Wenn die Förderleistung des Bergbaubetriebs mit dem Einsatz der derzeitigen Geräte unter Tage nicht verringert werden soll, wäre rein rechnerisch eine Frischluftmengenerhöhung des acht- bis zehnfachen in den meisten Betrieben notwendig. Dies ist aus verschiedenen Aspekten nicht zu realisieren. Eine wirtschaftliche Lösung liegt in der Optimierung aller Einzelkomponenten, die einen direkten oder indirekten Einfluss auf die Bewetterung ausüben. Bei Betrachtung der drei Hauptemittenten von Sprenggasen, Dieselabgasen und Stäuben werden die Hauptproblematiken der Grenzwertsenkung deutlich.

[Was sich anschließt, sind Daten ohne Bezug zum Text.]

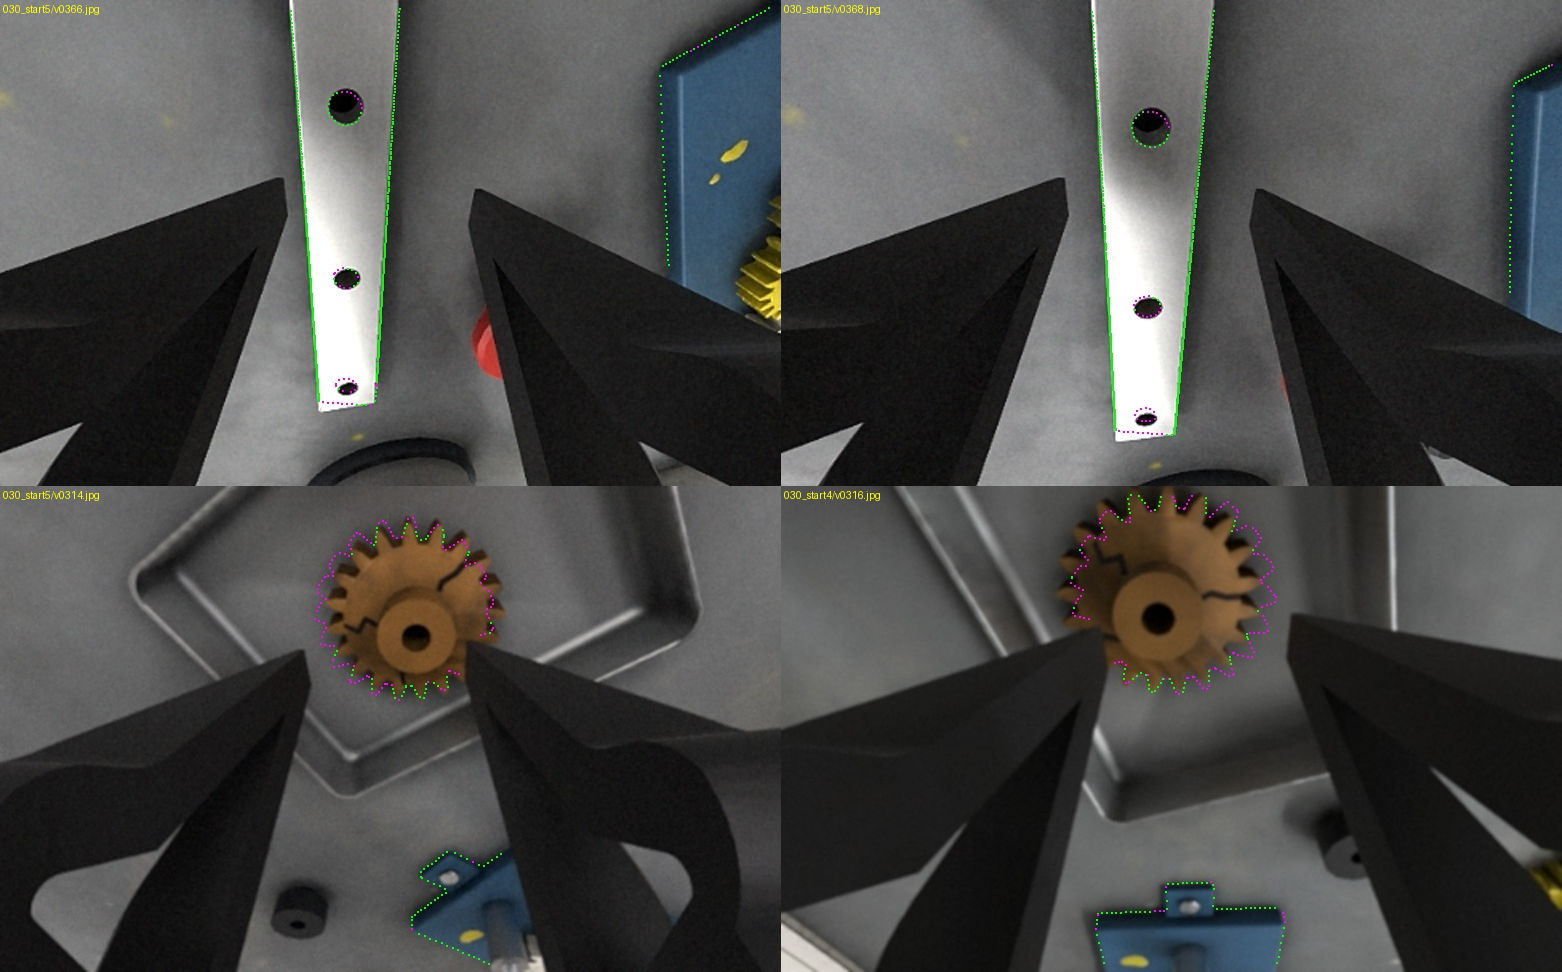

Da hier nur der Einfluss auf die Bewetterung in Zusammenhang gebracht wird, wird der Aspekt einer betrieblichen Einschränkung von Sprengstoff-, und Dieselfahrzeugeinsatz nicht weiter verfolgt.

3.1  Sprenggase

Während auf den meisten Tunnelbaustellen die Sprenggase relativ schnell ins Freie geführt werden können, ist im Bergbau unter Tage das weitverzweigte Netz der Stollen und Kammern problematischer. Die Stickoxide (NOx) breiten sich verstärkt aus und verbleiben durch relativ niedrige Wettergeschwindigkeiten lange in der Grube. Die im rückwärtigen Bereich befindlichen Arbeitsstellen sind direkt betroffen. Eine Verminderung der Stickoxide bei der Sprengung ist bereits bei der K + S AG durch einen neuen Sprengstoff erfolgreich entwickelt worden. Verbleibende Stickoxide müssen nun sorgfältig geführt ins Freie gebracht werden. Dafür wäre ein nicht im Arbeitsbetrieb eingebundener freier Querschnitt die Ideallösung. Dies bedeutet allerdings für viele Betriebe eine massive Veränderung der kompletten Wetterführung. Ein örtliches Überbrücken der in der Abwetterrichtung befindlichen Arbeitsstellen mittels zusätzlicher Sonderbewetterung scheint bei erster Betrachtung im Einzelfall möglich. Dabei sind allerdings sowohl die eigentliche konzentrierte Erfassung der Sprenggase zu realisieren, als auch weitestgehend eine leckagefreie Luttenführung, da ansonsten eine Mindestkonzentration durch Überdruck in der Lutte im Kreis läuft und im Stollen verbleibt. Die neuen Grenzwerte sind gerade an solchen Stellen nicht zu unterschätzen. Aus diesem Grund sollte diese Variante sorgfältig durchdacht und nur als Notlösung umgesetzt werden.

3.2  Dieselemissionen

Die fortschreitende Mechanisierung der Gruben hat zur Folge, dass sich immer mehr dieselbetriebene Fahrzeuge für Transporte, Ladevorgänge, Abbau oder als semimobile Einsatzgeräte unter Tage befinden. Um mit der gleichen vorhandenen Frischluft die neuen DME-Grenzwerte einzuhalten, wären etwa sechs bis sieben von zehn Fahrzeugen stillzulegen. Gemäß TRGS 554 ist jedem Fahrzeug eine in den Arbeitsbereich zu liefernde Mindestfrischluftmenge zuzuführen – im Bergbau 3,4 m3/min/DkW. Um bei dieselbetriebenen Fahrzeugen zu bleiben, sind natürlich in erster Linie die Hersteller der Motoren gefragt, um die Ausstoßemissionen zu senken. Realistisch gesehen, ist eine Reduzierung des Ausstoßes auf ein Zehntel nicht möglich. Doch jeder Ansatz in den Teilbereichen führt zu einer möglichen übergeordneten multiplen Lösung. Die neue TRGS 554 vom Januar 2019 wurde darüber hinaus um die Begriffsbestimmung „DeNOx-System“ erweitert. Hierbei handelt es sich um Abgasnachbehandlungssysteme zur Verminderung der Emissionen von NOx.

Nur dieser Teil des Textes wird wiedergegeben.